Two scientific papers from East Asia and one from Germany/USA are the winners of the CST University Publication Award 2015 -- an annual prize given to university institutes and researchers for published papers involving applications of electromagnetic simulation.

Computer Simulation Technology AG (CST) sponsors the awards in order to recognise the importance of work by university researchers and academics. The winners receive extensions and upgrades to their CST Studio Suite installations. Information on the upcoming University Publication Award 2016 can be found at the CST corporate website.

For papers to be considered for an award: they must be authored or co-authored by university researchers; they must have been published either in scientific journals or conference proceedings; and the numerical results must be entirely or partly obtained through simulations using CST software.

Originality of application and theory, clarity of presentation, and the skilful use of CST software, are all assessed as part of the judging. A special award is also given for short papers, of four pages or fewer, to acknowledge the importance of short conference papers in promoting the practical applications of simulation.
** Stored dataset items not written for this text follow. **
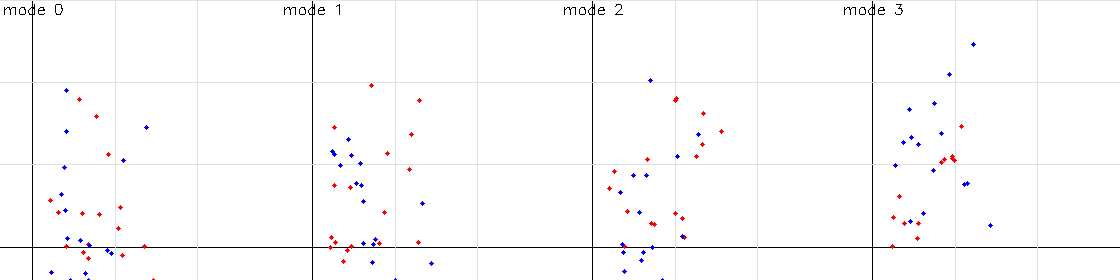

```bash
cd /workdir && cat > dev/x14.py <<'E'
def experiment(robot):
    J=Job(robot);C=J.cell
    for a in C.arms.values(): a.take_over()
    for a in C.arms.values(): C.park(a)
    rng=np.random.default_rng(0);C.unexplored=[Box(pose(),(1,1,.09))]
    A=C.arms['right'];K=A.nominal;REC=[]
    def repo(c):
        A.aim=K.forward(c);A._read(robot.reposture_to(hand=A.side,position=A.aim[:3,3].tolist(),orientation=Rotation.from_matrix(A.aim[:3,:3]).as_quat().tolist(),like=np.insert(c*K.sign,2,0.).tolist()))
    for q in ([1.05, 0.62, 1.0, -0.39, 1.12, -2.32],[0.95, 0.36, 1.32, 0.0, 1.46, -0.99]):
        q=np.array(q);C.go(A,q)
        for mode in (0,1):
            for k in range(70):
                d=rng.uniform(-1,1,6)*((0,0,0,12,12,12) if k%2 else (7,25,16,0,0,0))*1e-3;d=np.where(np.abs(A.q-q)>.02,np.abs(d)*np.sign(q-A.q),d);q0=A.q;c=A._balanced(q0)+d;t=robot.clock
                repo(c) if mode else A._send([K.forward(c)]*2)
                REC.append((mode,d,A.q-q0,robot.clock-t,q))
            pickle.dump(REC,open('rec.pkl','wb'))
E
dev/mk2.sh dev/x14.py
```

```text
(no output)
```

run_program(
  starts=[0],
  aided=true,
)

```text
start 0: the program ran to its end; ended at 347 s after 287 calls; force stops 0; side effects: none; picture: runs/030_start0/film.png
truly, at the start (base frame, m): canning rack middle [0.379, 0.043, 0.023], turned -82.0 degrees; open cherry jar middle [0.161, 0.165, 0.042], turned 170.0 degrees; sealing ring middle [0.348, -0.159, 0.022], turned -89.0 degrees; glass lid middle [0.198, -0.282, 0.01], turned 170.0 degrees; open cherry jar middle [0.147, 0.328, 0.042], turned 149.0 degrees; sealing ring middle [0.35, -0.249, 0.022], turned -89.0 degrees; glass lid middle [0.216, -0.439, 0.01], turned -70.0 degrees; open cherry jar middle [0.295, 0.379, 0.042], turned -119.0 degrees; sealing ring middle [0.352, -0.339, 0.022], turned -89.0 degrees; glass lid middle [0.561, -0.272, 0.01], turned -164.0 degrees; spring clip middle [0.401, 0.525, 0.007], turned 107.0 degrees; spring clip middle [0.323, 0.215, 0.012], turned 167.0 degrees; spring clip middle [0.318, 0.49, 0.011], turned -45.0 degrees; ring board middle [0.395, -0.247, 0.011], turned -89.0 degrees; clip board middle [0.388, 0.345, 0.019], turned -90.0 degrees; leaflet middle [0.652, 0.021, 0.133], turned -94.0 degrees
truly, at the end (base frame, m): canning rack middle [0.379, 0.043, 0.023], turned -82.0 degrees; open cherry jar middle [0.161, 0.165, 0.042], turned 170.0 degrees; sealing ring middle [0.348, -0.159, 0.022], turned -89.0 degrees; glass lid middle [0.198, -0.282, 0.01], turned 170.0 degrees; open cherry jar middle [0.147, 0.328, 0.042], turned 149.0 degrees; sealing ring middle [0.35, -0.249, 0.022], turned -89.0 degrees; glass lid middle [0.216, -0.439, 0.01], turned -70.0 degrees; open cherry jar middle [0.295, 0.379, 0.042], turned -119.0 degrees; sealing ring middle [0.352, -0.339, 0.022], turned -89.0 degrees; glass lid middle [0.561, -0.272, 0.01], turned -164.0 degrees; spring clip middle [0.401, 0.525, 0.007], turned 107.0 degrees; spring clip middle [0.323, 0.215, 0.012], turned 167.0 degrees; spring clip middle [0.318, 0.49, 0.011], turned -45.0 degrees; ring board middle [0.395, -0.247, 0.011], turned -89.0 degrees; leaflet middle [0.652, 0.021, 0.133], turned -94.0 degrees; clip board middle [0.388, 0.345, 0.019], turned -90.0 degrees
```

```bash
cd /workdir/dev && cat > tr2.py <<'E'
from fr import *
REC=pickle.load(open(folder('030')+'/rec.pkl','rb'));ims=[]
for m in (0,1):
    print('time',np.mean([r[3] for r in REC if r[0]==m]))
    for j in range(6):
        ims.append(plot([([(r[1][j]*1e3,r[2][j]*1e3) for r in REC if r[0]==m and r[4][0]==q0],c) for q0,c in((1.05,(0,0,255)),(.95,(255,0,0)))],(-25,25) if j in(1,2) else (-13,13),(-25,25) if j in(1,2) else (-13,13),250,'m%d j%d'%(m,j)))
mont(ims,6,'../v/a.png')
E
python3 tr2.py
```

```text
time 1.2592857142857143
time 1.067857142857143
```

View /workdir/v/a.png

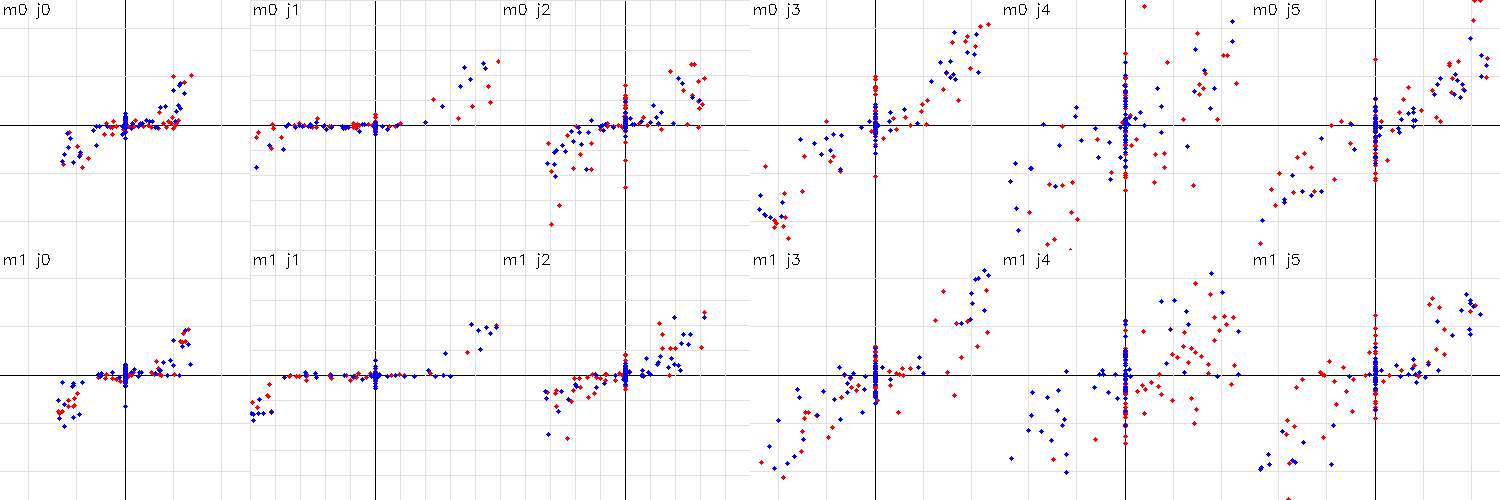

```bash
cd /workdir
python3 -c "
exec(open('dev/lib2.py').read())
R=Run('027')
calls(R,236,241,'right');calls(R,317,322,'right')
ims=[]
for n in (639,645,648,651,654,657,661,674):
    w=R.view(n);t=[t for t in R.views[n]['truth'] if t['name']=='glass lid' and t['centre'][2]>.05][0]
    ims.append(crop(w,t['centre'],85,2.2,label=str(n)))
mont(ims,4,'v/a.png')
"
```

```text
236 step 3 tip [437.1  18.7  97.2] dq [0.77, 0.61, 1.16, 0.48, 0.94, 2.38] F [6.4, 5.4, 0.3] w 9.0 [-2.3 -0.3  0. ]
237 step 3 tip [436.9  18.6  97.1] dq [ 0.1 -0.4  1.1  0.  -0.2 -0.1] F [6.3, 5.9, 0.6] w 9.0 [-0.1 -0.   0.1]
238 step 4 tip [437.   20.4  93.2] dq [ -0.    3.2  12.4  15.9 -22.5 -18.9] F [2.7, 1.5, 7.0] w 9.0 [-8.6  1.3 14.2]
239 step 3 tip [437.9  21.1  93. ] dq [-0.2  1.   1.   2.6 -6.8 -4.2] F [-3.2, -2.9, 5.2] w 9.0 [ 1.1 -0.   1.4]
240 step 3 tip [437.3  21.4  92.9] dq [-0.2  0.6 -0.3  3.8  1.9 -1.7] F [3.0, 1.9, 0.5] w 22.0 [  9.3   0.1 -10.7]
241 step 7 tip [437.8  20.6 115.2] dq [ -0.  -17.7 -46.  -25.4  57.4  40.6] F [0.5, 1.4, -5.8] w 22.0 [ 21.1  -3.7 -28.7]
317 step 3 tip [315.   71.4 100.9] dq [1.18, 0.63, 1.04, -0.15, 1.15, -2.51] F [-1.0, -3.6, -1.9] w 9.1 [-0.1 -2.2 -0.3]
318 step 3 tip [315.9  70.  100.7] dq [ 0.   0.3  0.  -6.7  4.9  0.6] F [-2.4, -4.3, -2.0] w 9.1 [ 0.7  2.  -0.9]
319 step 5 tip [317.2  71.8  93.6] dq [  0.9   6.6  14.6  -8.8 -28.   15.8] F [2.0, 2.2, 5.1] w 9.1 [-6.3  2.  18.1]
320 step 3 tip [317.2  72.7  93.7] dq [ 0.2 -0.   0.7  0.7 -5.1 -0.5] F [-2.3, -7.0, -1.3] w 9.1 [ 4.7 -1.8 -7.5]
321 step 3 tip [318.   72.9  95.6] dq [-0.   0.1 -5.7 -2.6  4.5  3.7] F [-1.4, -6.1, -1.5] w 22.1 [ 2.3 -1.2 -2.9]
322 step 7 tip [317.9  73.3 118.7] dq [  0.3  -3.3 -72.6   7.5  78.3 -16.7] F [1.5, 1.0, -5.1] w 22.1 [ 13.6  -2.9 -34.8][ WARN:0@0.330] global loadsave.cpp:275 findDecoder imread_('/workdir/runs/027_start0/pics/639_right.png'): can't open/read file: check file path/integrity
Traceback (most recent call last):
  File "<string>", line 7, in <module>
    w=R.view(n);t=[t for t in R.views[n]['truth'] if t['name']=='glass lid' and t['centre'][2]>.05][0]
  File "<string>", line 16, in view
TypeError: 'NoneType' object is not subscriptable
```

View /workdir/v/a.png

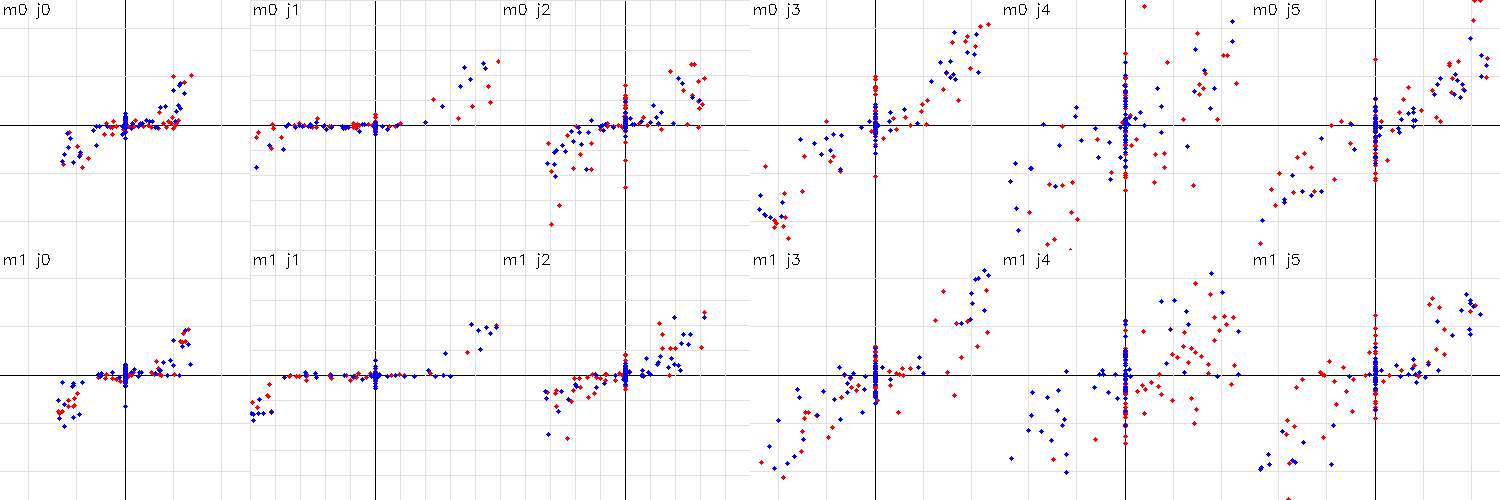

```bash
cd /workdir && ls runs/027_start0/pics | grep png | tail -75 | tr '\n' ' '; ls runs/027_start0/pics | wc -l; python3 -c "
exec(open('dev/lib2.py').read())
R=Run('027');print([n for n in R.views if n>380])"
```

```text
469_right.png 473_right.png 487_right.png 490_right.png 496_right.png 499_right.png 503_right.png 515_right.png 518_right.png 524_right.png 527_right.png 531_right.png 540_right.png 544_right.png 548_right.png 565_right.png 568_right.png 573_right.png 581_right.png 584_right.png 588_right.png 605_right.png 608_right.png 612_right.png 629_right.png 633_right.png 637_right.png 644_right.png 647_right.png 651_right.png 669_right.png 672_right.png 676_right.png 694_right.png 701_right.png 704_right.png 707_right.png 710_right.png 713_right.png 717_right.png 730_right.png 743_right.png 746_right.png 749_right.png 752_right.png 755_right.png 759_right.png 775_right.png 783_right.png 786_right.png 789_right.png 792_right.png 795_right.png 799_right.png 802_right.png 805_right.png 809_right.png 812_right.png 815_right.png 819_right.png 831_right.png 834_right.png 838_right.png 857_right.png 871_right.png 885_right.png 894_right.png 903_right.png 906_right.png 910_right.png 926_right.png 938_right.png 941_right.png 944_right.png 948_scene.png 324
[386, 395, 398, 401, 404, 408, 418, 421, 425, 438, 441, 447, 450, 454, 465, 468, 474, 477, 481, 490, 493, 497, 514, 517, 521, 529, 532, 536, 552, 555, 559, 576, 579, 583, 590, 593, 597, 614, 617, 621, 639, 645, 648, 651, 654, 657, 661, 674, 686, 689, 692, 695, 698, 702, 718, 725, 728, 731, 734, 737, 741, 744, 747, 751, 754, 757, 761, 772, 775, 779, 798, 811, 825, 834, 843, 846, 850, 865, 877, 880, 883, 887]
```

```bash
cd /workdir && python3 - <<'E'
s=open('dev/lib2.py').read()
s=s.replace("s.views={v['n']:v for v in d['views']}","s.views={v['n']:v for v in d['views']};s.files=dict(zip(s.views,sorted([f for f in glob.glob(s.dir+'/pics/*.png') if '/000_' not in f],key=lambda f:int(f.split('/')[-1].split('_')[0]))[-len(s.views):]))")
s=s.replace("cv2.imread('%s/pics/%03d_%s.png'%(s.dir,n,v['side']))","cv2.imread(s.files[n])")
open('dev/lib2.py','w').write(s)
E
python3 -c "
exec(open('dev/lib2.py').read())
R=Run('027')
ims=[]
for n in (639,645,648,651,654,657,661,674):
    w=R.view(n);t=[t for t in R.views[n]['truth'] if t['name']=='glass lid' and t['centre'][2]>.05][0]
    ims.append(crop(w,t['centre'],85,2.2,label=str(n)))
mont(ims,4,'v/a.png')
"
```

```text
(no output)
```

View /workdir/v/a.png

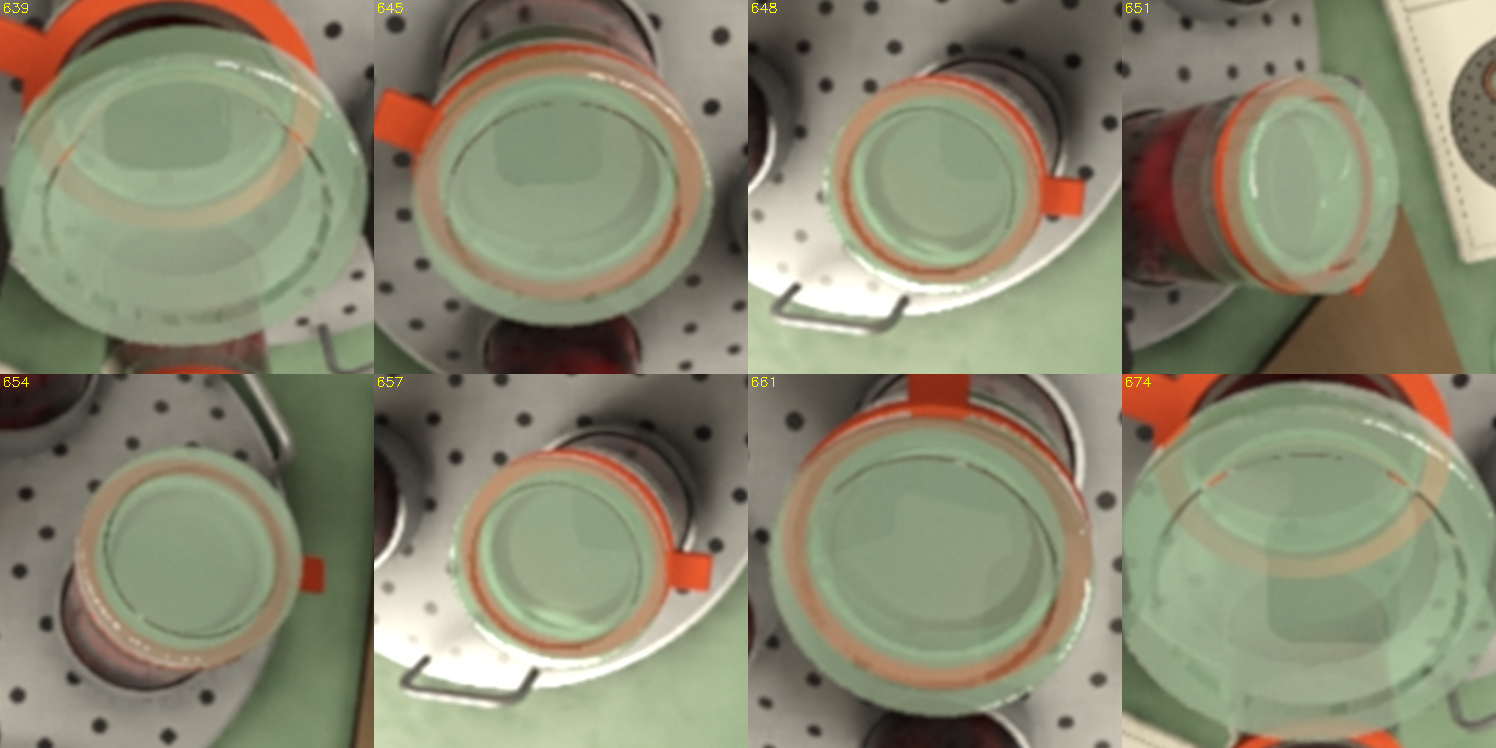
Dr Martin Timm, director of global marketing at CST, paid tribute to the outstanding quality of the contributions as well as the vast range of interesting and novel areas of application. ‘This is testament to the importance of universities and their students in research,’ he concluded.

The winning papers are:

60-GHz Thin Broadband High-Gain LTCC Metamaterial-Mushroom Antenna Array, Wei Liu, Zhi Ning Chen, and Xianming Qing, IEEE Transactions on Antennas and Propagation; Volume: 62, Issue: 9, September 2014, pp 4592 – 4601 (Institute for Infocom Research, A*STAR, Singapore)

A Compact Planar Printed MIMO Antenna Design, Saber Soltani and Ross D. Murch, IEEE Transactions on Antennas and Propagation, Volume: 63, Issue: 3, March 2015, pp 1140-1149 (Hong Kong University of Science and Technology, Kowloon, Hong Kong)

Helical Plasmonic Nanostructures as Prototypical Chiral Near-Field Sources; Martin Schäferling, Xinghui Yin, Nader Engheta, and Harald Giessen; American Chemical Society Photonics; 2014; pp 530-537 (University of Stuttgart, Germany and the University of Pennsylvania, USA).

The Short Paper Award went to:

Electromagnetic Evaluation of HTS RF Coils for Nuclear Magnetic Resonance; T. Yamada, A. Saito, S. Oikawa, K. Koshita, M. Takahashi, H. Maeda and S. Ohshima (Yamagata University, Japan).